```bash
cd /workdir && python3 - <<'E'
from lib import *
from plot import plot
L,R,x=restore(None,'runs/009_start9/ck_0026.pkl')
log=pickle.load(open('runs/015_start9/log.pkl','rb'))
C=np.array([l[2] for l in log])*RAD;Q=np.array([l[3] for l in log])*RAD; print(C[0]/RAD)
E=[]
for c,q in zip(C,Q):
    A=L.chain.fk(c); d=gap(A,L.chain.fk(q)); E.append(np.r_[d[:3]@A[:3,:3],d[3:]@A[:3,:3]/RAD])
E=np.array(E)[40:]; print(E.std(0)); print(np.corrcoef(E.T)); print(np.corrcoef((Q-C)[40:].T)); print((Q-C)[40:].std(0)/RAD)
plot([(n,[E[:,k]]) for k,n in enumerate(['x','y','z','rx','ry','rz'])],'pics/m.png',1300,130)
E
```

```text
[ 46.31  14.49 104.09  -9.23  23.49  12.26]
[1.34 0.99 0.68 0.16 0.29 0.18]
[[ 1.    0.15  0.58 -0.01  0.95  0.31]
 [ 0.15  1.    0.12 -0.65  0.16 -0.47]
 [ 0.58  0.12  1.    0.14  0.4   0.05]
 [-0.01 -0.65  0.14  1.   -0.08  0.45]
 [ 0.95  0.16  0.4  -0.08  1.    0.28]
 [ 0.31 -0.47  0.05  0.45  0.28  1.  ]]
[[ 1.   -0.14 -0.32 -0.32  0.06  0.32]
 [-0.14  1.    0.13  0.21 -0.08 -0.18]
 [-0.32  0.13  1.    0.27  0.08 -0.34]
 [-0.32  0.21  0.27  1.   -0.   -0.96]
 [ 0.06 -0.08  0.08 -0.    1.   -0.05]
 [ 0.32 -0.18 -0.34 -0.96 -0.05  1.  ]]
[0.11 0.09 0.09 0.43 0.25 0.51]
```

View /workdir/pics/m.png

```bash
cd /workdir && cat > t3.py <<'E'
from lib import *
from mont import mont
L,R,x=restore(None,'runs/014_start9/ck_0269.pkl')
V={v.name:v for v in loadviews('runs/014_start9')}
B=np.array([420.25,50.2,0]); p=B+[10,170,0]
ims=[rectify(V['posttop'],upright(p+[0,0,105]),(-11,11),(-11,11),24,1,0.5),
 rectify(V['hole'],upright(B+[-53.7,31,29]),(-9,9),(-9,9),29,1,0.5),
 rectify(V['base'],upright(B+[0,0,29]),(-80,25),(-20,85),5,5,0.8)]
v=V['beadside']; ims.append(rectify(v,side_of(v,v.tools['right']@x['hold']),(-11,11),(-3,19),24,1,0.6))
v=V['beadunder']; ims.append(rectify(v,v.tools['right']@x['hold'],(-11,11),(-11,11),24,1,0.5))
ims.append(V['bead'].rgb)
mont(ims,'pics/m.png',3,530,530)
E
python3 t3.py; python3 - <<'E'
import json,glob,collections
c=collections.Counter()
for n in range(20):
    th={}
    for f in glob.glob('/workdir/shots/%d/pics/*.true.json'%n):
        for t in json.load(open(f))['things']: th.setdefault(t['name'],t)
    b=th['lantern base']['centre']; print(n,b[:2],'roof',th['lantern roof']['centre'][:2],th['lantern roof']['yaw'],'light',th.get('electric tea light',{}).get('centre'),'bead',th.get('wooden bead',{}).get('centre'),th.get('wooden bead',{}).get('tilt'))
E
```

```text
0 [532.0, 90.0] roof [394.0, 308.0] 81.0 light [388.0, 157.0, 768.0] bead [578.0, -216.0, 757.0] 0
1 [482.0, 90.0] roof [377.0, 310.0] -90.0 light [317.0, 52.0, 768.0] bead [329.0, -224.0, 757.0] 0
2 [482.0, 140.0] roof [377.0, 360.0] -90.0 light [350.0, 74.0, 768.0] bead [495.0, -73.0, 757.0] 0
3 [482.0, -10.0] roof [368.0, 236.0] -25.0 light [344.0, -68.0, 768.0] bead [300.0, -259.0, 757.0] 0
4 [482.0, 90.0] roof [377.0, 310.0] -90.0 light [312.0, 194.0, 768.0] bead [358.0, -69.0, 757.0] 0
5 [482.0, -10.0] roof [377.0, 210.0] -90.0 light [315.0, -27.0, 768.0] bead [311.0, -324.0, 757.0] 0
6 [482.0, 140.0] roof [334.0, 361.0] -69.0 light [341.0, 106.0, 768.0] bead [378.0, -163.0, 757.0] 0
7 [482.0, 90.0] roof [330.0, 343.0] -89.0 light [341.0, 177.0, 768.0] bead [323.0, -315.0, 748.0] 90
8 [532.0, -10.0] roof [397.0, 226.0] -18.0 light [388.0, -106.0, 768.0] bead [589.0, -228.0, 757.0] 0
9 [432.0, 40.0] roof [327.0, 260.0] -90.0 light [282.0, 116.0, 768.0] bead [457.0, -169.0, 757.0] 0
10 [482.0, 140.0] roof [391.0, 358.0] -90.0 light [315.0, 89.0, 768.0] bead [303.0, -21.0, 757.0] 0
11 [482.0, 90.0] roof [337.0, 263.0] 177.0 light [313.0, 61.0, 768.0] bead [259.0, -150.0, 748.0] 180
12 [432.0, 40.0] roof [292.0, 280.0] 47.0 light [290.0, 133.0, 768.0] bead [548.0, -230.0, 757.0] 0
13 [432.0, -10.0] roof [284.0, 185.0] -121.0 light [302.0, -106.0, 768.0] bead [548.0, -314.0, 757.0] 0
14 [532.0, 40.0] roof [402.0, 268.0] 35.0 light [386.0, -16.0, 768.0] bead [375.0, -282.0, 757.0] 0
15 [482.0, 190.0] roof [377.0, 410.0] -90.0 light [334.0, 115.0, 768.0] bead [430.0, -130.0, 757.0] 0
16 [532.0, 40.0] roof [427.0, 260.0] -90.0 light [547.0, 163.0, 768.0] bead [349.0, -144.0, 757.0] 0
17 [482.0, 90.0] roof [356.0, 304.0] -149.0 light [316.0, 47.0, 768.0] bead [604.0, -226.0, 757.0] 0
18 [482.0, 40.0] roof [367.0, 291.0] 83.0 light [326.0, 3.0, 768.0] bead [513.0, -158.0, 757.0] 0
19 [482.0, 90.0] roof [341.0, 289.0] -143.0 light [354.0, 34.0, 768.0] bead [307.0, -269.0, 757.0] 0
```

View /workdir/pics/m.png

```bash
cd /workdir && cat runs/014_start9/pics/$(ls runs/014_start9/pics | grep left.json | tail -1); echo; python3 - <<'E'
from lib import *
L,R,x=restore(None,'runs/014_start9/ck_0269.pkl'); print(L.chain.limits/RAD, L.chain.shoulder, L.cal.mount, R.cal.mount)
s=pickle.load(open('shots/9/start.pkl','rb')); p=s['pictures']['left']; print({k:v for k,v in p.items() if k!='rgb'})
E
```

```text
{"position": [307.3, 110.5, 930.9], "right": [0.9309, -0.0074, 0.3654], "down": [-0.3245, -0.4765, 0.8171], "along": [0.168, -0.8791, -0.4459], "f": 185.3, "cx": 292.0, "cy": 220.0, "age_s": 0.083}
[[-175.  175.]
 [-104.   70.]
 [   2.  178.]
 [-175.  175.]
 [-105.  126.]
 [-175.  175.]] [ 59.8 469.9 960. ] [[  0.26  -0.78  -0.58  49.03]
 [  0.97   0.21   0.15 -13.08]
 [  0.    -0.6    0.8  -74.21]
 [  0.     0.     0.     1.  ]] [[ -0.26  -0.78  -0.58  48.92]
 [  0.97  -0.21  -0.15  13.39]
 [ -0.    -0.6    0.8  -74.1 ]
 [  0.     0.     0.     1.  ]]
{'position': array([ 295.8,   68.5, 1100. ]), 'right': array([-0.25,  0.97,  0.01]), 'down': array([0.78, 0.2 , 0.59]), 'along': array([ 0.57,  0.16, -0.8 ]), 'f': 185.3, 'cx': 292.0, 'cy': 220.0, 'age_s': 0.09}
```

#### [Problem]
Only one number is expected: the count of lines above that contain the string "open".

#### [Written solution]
3